What is it about going orthogonal, then responding by going even farther orthogonal. As in, what the fuck does any of this have to do with the post I wrote? Why are you taking up my comment space with this shit? Who asked you in the first place? Who asked you for more? Who gives a fuck? Why?
This is all rhetorical. Don’t answer.
I think he might just be jerking your chain a little.
Some people like to do that for shits and giggles.
Commenters can be very mean to me.
I’m licensed in CA. This is a good development. I’ve taken a well-known stand against sex with clients. Or with anyone you’re not married to. Who would do such a thing? Some people.
If you won’t have sex with anybody I’m not married to, you’re good to go pro se in Ca.

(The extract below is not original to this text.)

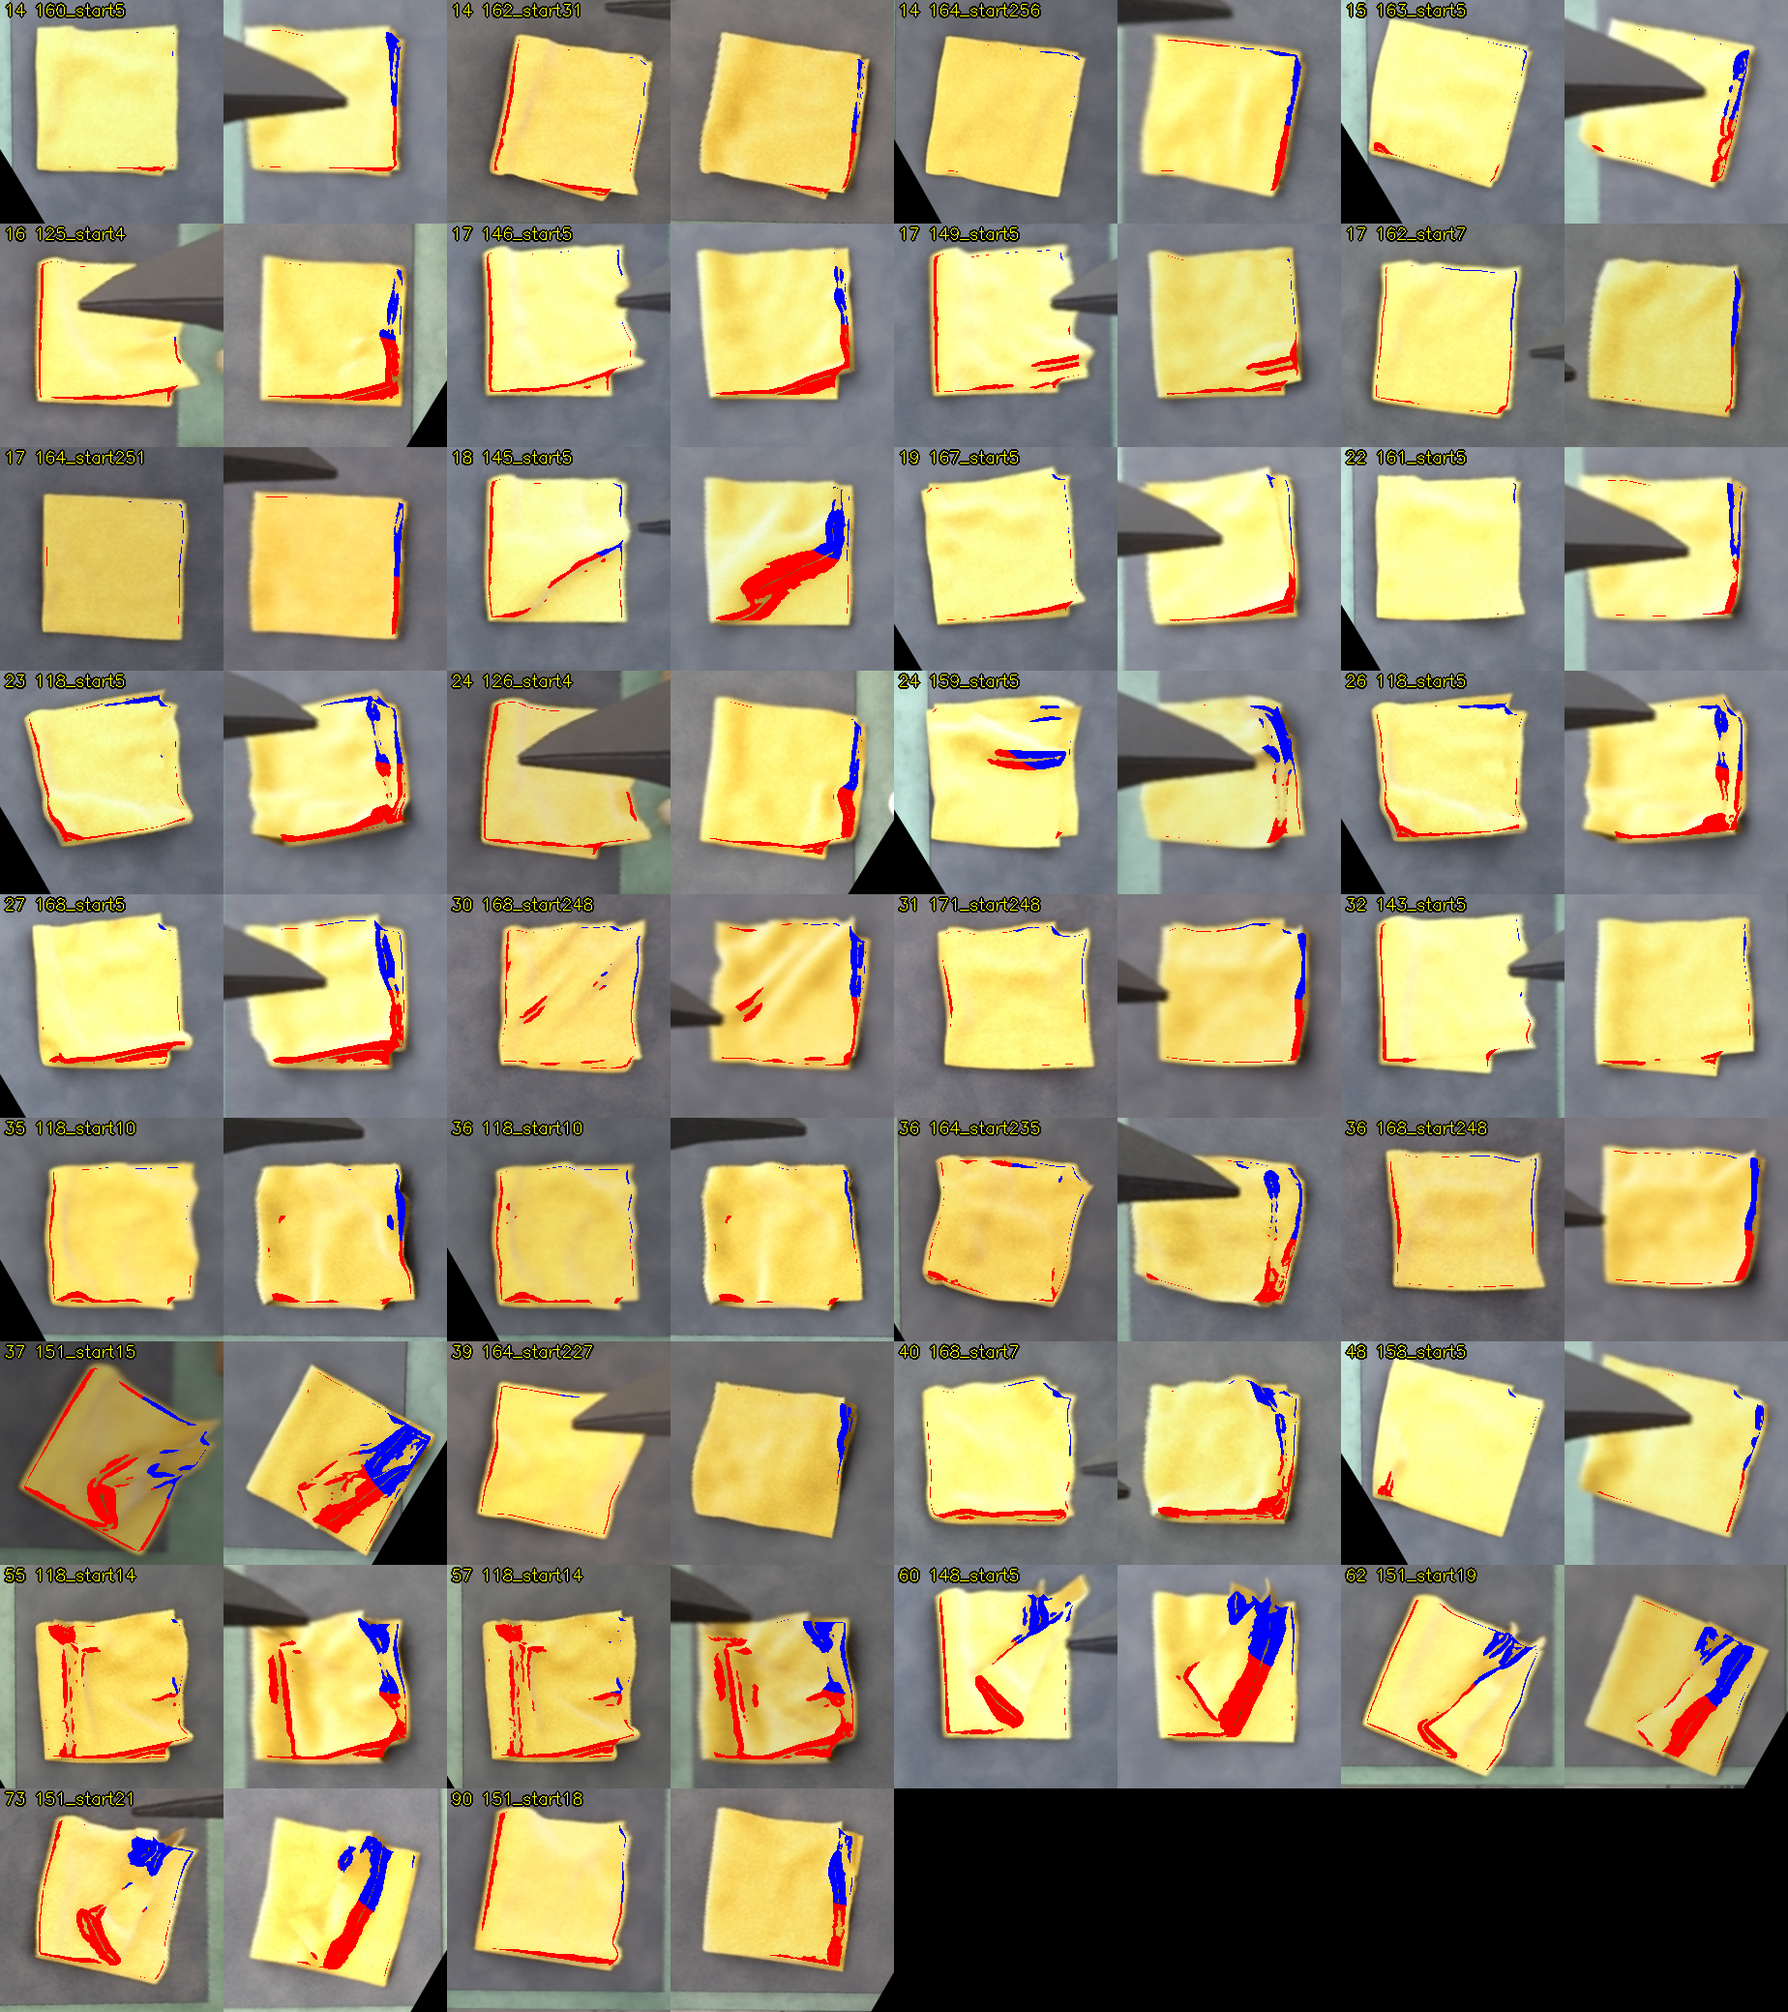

That makes too much sense. Really.
Not every rule needs to be a Rule. As this blog has noted elsewhere, ethics includes but is not coterminous with the rules enforced by formal discipline. Examples.
1) Ann Attorney meets Chuck Client in a initial consult. Chuck needs a divorce lawyer, and Ann gets to work – first on Chuck’s legal business and then, most unwisely, on Chuck intimately. Ann is in a straight up ethical conflict going beyond the question of sex itself: Ann damaged Chuck’s legal position in the divorce while purporting to act as a fiduciary. Ann will face hard discipline even without a no-sex rule, because it’s a conflict of interest without a specific no-sex Rule.
2) Barbara Barrister meets Larry Leadfoot at a barbecue. Larry wants representation on a speeding ticket for doing 65 in a 50. Barbara gives him her card on his request. He hires her for $400 to take care of this business. During the representation and before the court date, he decides to ask her out. Between their 2nd and 3rd date, the court date arrives; he is found guilty, fined $75.00 and given two points, She files a motion for reconsideration for later leniency. While that motion is technically pending post-trial, they starting big-D dating with overnight stays.
Is a formal disciplinary Rule necessary in Barbara’s case? I’d suggest that Maryland’s disciplinary approach – analyzing the matter under conflict of interest principles, rather than a blanket no-sex Rule – suffices to protect the public and thwart conduct prejudicial to justice. Making something a disciplinary violation imposes a squeal duty on all lawyers, and perhaps Bar Counsel has more important things to do than police the bedrooms of the Bar and field every complaint of every crank and pissed-off ex who claims, “he gave me legal advice once before our first date.” Ethics and prudence need rules; maybe they don’t need this additional one.
Silly and simplistic.
We knew you were going to say that. You do not like GodFrey.
I don’t dislike Godfrey. I didn’t think much of his comment.
Any ethical rule will have some conceivable scenarios where the violation doesn’t seem that harmful. If an opposing party is getting bad advice from his attorney and you meet with him without his attorney and convince him of that aren’t you doing him a favor? Should you really get punished for doing something *helpful* to another person? The problem is that once that door is opened lawyers will figure out all sorts of ways to justify their shenanigans. So you need a bright line rule to keep misconduct away. Someone who wants to bang his client will rationalize how the banging isn’t really harmful or coercive.
For any given California attorney 99.99 percent of the population will not be his/her clients. Date one of those people.
We know this set-up works because it’s already working in CA. I don’t really oppose a ban on sex with clients, but it’s a solution in search of a problem.
It works, except when it doesn’t. Like most things. Then again, keep yer dick in yer pants works too, and easier.